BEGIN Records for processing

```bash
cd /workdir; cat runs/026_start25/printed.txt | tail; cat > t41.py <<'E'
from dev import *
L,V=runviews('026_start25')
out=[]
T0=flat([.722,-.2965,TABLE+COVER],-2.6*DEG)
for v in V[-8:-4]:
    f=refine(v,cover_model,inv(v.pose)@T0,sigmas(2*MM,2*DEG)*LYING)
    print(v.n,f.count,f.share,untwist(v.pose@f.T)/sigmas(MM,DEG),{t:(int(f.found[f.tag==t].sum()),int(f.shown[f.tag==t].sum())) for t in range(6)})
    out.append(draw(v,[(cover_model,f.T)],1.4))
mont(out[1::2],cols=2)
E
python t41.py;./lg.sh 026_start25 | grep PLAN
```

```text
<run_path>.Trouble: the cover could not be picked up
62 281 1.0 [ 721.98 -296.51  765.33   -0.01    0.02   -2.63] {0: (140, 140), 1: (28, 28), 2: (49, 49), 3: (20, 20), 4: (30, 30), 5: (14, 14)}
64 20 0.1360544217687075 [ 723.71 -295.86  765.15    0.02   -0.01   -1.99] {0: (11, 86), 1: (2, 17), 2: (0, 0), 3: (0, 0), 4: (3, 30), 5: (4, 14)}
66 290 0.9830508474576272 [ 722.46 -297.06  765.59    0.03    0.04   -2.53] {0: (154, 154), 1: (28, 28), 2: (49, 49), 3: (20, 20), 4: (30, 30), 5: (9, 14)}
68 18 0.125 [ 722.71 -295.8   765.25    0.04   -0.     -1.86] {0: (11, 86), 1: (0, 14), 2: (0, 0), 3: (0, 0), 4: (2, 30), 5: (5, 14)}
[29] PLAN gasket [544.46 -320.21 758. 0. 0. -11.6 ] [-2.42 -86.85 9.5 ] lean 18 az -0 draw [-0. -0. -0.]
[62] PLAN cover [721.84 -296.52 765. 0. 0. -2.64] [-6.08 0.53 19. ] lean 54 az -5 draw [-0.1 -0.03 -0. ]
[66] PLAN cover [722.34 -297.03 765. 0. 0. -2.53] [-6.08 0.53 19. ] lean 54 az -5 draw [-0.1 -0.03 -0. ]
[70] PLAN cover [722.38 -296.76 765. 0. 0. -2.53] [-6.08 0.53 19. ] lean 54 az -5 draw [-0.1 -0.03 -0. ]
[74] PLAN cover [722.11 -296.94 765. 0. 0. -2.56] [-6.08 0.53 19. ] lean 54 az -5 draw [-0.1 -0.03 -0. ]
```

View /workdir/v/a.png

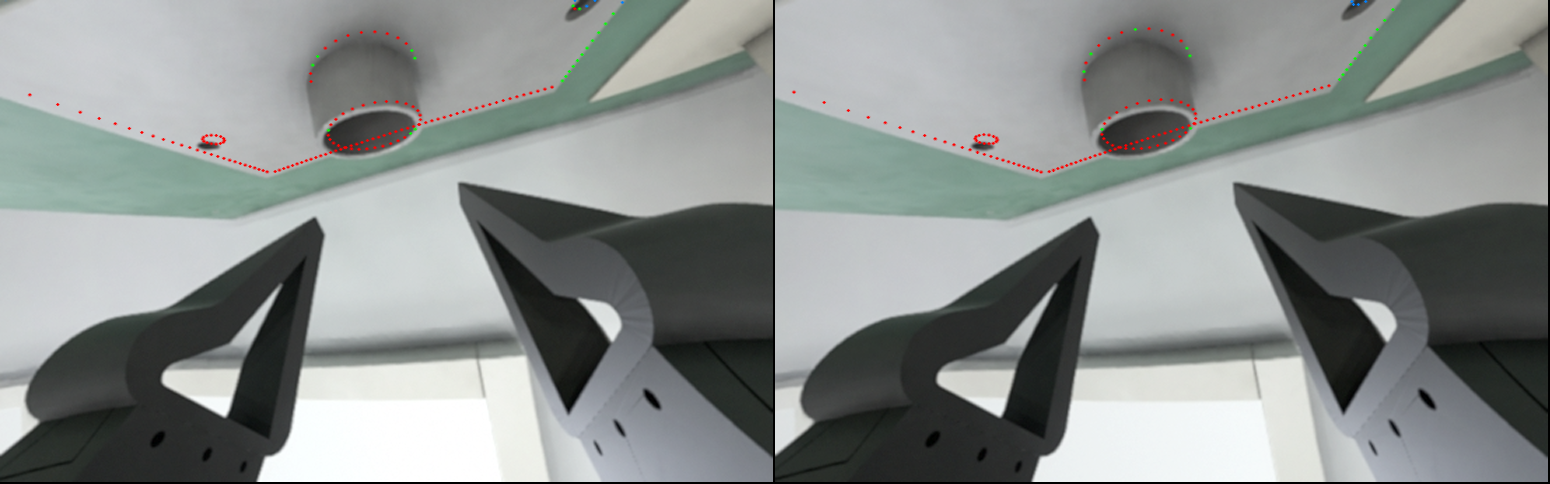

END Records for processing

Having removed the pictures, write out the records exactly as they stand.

```bash
cd /workdir; cat runs/026_start25/printed.txt | tail; cat > t41.py <<'E'
from dev import *
L,V=runviews('026_start25')
out=[]
T0=flat([.722,-.2965,TABLE+COVER],-2.6*DEG)
for v in V[-8:-4]:
    f=refine(v,cover_model,inv(v.pose)@T0,sigmas(2*MM,2*DEG)*LYING)
    print(v.n,f.count,f.share,untwist(v.pose@f.T)/sigmas(MM,DEG),{t:(int(f.found[f.tag==t].sum()),int(f.shown[f.tag==t].sum())) for t in range(6)})
    out.append(draw(v,[(cover_model,f.T)],1.4))
mont(out[1::2],cols=2)
E
python t41.py;./lg.sh 026_start25 | grep PLAN
```

```text
<run_path>.Trouble: the cover could not be picked up
62 281 1.0 [ 721.98 -296.51  765.33   -0.01    0.02   -2.63] {0: (140, 140), 1: (28, 28), 2: (49, 49), 3: (20, 20), 4: (30, 30), 5: (14, 14)}
64 20 0.1360544217687075 [ 723.71 -295.86  765.15    0.02   -0.01   -1.99] {0: (11, 86), 1: (2, 17), 2: (0, 0), 3: (0, 0), 4: (3, 30), 5: (4, 14)}
66 290 0.9830508474576272 [ 722.46 -297.06  765.59    0.03    0.04   -2.53] {0: (154, 154), 1: (28, 28), 2: (49, 49), 3: (20, 20), 4: (30, 30), 5: (9, 14)}
68 18 0.125 [ 722.71 -295.8   765.25    0.04   -0.     -1.86] {0: (11, 86), 1: (0, 14), 2: (0, 0), 3: (0, 0), 4: (2, 30), 5: (5, 14)}
[29] PLAN gasket [544.46 -320.21 758. 0. 0. -11.6 ] [-2.42 -86.85 9.5 ] lean 18 az -0 draw [-0. -0. -0.]
[62] PLAN cover [721.84 -296.52 765. 0. 0. -2.64] [-6.08 0.53 19. ] lean 54 az -5 draw [-0.1 -0.03 -0. ]
[66] PLAN cover [722.34 -297.03 765. 0. 0. -2.53] [-6.08 0.53 19. ] lean 54 az -5 draw [-0.1 -0.03 -0. ]
[70] PLAN cover [722.38 -296.76 765. 0. 0. -2.53] [-6.08 0.53 19. ] lean 54 az -5 draw [-0.1 -0.03 -0. ]
[74] PLAN cover [722.11 -296.94 765. 0. 0. -2.56] [-6.08 0.53 19. ] lean 54 az -5 draw [-0.1 -0.03 -0. ]
```

View /workdir/v/a.png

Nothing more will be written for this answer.